Como resultado, caso esse cenário se confirme, o mercado de
saúde suplementar poderá experimentar uma nova redução do número de
beneficiários. Outra consequência é o aumento da demanda sobre o Sistema Único
de Saúde (SUS), que infelizmente não é capaz de atender grande parte da
população com equidade.
“Se antes de vivenciarmos a pandemia já nos preocupávamos
com a Reforma Tributária aumentando os custos e dificultando o acesso da
população ao diagnóstico, nesse momento em que o novo coronavírus também
desencadeou uma crise econômica levando milhões ao desemprego, o reflexo será
desastroso”, comenta Priscilla.
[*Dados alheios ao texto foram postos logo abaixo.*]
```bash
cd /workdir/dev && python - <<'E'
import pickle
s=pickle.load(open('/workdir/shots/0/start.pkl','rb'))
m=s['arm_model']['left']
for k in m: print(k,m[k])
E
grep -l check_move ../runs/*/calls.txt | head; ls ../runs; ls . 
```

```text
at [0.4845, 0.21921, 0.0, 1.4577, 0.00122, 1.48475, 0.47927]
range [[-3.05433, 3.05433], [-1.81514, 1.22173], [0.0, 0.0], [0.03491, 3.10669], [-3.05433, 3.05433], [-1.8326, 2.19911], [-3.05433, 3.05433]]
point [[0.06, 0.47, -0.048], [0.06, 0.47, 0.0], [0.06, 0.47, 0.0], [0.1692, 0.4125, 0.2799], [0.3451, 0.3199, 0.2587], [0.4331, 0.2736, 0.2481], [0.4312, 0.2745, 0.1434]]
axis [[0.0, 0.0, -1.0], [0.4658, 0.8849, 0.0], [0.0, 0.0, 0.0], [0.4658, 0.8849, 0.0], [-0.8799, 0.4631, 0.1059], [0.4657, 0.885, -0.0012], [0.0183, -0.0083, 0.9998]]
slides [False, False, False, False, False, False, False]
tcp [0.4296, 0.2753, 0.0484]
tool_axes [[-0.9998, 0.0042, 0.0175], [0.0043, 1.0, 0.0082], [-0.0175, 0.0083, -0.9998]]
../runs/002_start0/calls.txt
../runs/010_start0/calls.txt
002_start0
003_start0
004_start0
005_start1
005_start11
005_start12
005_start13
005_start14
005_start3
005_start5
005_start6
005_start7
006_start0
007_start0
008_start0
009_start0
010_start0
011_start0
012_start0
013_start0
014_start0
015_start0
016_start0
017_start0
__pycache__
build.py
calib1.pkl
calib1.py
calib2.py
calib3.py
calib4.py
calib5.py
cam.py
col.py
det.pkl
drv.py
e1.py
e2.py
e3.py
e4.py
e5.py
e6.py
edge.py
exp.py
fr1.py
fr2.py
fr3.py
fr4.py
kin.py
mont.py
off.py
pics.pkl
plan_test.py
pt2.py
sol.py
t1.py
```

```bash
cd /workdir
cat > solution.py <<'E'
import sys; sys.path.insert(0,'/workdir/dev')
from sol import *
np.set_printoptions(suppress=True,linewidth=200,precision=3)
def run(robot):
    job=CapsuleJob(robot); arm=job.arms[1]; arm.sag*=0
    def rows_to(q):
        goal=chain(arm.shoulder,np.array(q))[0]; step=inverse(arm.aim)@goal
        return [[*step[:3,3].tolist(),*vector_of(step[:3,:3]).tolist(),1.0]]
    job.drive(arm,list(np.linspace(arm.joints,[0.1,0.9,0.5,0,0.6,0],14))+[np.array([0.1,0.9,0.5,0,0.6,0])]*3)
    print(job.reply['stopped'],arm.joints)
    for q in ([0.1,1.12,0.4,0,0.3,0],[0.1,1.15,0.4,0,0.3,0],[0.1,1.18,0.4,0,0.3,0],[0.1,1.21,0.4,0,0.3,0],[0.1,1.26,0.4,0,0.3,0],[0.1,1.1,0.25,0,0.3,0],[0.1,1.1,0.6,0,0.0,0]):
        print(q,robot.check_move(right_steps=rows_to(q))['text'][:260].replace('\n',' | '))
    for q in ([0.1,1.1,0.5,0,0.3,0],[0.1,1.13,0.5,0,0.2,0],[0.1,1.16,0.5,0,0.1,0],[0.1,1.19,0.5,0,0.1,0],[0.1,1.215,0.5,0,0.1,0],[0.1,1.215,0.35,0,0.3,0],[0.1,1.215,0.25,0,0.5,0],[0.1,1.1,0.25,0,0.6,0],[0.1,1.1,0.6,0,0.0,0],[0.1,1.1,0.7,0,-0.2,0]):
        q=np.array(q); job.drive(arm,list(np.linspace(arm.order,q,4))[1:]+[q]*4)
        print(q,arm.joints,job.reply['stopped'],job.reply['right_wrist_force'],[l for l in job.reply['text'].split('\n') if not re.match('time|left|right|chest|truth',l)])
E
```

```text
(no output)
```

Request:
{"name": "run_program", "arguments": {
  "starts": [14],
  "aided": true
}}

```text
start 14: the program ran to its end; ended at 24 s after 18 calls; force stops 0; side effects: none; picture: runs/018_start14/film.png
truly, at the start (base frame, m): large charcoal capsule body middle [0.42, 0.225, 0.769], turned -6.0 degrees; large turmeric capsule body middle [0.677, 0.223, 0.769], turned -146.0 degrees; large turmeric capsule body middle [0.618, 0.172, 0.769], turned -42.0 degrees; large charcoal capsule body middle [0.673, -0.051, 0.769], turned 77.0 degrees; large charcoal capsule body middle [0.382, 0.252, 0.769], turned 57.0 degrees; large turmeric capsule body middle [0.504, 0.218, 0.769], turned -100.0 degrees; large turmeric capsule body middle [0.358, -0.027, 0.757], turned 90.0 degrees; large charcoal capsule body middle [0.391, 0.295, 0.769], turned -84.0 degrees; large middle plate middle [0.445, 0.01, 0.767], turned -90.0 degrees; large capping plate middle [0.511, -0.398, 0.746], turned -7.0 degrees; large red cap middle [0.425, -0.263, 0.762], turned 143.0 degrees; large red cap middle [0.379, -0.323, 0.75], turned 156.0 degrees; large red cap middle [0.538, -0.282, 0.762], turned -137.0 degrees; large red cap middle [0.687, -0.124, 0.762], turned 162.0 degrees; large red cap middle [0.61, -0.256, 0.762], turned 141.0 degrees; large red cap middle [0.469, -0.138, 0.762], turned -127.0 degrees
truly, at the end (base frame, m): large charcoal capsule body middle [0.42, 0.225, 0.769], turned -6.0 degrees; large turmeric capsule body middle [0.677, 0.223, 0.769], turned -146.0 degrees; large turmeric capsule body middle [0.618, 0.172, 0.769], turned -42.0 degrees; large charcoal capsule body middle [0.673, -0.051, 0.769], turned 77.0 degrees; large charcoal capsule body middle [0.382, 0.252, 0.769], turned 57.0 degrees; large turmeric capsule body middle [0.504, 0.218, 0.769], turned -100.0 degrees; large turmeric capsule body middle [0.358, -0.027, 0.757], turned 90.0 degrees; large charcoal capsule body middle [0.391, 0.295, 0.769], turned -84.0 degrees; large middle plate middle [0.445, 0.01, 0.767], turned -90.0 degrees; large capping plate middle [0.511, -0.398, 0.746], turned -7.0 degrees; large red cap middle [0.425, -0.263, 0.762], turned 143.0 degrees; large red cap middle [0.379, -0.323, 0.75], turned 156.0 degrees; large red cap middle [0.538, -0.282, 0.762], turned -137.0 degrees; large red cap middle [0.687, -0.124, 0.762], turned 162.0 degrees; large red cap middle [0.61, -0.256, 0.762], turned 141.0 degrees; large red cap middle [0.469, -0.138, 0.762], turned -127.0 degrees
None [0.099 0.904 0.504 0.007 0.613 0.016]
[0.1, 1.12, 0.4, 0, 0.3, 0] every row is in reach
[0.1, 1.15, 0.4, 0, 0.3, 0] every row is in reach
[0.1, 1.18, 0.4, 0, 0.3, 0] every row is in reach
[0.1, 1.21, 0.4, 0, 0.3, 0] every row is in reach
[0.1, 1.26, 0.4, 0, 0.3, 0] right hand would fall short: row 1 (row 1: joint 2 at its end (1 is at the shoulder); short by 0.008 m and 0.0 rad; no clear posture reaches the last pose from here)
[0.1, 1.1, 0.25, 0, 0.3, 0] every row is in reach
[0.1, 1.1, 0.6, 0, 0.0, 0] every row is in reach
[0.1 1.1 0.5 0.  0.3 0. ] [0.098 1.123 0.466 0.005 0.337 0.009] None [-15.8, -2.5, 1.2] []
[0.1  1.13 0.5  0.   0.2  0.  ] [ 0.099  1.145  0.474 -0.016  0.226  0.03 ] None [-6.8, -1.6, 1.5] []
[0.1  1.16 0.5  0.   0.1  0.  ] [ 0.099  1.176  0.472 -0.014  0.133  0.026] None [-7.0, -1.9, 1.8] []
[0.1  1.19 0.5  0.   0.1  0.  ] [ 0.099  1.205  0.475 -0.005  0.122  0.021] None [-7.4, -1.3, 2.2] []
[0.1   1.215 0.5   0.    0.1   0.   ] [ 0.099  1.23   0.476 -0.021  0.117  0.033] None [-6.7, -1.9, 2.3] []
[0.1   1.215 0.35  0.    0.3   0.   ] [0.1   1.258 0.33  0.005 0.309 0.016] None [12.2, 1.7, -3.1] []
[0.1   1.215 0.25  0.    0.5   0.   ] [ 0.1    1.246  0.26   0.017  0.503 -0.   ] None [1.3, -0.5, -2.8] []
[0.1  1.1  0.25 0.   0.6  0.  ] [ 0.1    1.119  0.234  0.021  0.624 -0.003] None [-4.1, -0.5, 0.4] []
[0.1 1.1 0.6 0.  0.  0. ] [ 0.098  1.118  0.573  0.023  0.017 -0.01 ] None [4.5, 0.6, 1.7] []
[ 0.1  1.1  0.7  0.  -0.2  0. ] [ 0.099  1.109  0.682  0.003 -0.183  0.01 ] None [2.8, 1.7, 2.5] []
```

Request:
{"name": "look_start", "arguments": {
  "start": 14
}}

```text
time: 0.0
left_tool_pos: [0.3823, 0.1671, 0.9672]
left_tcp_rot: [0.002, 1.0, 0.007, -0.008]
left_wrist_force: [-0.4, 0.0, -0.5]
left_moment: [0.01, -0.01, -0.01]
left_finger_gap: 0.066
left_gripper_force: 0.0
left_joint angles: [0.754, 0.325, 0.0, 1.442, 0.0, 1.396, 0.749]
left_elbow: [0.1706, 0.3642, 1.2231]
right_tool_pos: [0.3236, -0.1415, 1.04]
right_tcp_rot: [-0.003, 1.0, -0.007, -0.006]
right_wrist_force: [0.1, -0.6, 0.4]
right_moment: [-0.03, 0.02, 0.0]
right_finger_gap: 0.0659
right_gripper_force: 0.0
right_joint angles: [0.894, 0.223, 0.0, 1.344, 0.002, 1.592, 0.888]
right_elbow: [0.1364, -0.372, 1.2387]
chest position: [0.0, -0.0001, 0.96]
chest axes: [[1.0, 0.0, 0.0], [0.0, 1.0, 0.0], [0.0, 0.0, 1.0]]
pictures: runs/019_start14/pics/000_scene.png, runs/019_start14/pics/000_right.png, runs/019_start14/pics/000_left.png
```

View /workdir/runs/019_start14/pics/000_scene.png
Segundo a executiva, os planos de saúde já perderam
milhões de beneficiários nos últimos anos e esse número poderá crescer ainda
mais, uma vez que muitos beneficiários e empresas contratantes não suportarão
as mensalidades devido à instabilidade financeira pós-pandemia, e a reforma
pode fazer com que esses valores se tornem ainda menos suportáveis.
Para Cunha, a somatória dos resultados da COVID-19 à Reforma
Tributária levará a um cenário no qual a saúde pública, já sobrecarregada, terá
de atender a todos os cidadãos que não puderam permanecer com seus atendimentos
e procedimentos arcados pelo sistema suplementar, uma consequência bastante
indesejada do ponto de vista de orçamento público. “O setor de medicina
diagnóstica no Brasil visa a um alinhamento às melhores práticas internacionais
em benefício da população. Assim, é necessário que o Legislativo trabalhe para
ajustar a proposta garantindo a sobrevivência desses serviços tão essenciais ao
progresso e ao bem-estar dos brasileiros”, finaliza.